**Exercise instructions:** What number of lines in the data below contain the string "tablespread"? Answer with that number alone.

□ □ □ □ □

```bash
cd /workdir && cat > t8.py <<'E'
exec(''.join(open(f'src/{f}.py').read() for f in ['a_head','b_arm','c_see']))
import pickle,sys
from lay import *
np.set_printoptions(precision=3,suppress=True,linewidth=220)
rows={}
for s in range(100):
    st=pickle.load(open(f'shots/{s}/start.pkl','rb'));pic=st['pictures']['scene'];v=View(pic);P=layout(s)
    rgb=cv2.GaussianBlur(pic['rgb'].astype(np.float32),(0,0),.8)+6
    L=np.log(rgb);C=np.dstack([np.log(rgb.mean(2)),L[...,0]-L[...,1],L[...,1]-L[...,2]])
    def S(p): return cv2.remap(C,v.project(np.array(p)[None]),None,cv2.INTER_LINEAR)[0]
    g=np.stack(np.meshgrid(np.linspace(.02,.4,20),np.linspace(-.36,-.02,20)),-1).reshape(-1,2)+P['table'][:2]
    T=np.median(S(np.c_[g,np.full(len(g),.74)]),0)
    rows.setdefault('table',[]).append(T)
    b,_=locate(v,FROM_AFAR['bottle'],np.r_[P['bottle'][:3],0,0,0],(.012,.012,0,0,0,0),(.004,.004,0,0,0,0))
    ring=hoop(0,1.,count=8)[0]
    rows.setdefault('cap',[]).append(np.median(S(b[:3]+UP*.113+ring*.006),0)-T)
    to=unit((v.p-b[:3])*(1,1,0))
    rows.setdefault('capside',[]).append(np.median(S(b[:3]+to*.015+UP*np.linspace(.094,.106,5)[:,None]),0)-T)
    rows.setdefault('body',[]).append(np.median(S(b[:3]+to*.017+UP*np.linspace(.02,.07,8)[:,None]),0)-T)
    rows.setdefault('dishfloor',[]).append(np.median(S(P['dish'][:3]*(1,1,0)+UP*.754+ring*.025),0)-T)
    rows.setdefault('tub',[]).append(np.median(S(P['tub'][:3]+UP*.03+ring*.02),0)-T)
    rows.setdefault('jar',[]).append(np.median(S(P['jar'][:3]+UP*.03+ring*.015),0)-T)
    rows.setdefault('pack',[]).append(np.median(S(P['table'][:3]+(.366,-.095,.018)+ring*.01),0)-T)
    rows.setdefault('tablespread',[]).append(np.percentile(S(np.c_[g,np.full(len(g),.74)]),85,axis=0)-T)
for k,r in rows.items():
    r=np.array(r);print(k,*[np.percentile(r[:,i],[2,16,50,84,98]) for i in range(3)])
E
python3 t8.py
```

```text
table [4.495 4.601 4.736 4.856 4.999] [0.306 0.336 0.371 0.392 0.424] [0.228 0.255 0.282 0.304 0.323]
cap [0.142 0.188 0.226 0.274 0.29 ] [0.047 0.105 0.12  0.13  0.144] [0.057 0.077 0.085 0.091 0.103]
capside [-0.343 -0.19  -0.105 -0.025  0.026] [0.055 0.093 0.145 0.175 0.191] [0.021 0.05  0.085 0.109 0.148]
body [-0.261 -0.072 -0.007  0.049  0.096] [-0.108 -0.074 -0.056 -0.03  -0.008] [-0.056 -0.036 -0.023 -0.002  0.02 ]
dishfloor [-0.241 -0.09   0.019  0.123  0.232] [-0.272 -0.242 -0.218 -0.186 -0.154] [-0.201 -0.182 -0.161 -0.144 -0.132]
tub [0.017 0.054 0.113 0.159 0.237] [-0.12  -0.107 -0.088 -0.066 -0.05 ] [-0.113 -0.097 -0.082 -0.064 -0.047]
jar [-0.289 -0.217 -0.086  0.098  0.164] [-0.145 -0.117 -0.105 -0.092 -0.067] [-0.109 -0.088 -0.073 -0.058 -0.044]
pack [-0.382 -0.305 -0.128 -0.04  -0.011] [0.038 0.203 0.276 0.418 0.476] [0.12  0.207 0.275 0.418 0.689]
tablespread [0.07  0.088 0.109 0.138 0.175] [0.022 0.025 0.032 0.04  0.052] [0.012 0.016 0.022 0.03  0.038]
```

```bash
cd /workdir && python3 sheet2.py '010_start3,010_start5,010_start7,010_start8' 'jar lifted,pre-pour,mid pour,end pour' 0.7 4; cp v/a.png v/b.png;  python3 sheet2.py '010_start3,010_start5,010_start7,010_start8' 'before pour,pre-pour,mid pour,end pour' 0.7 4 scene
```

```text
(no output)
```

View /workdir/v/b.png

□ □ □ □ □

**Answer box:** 2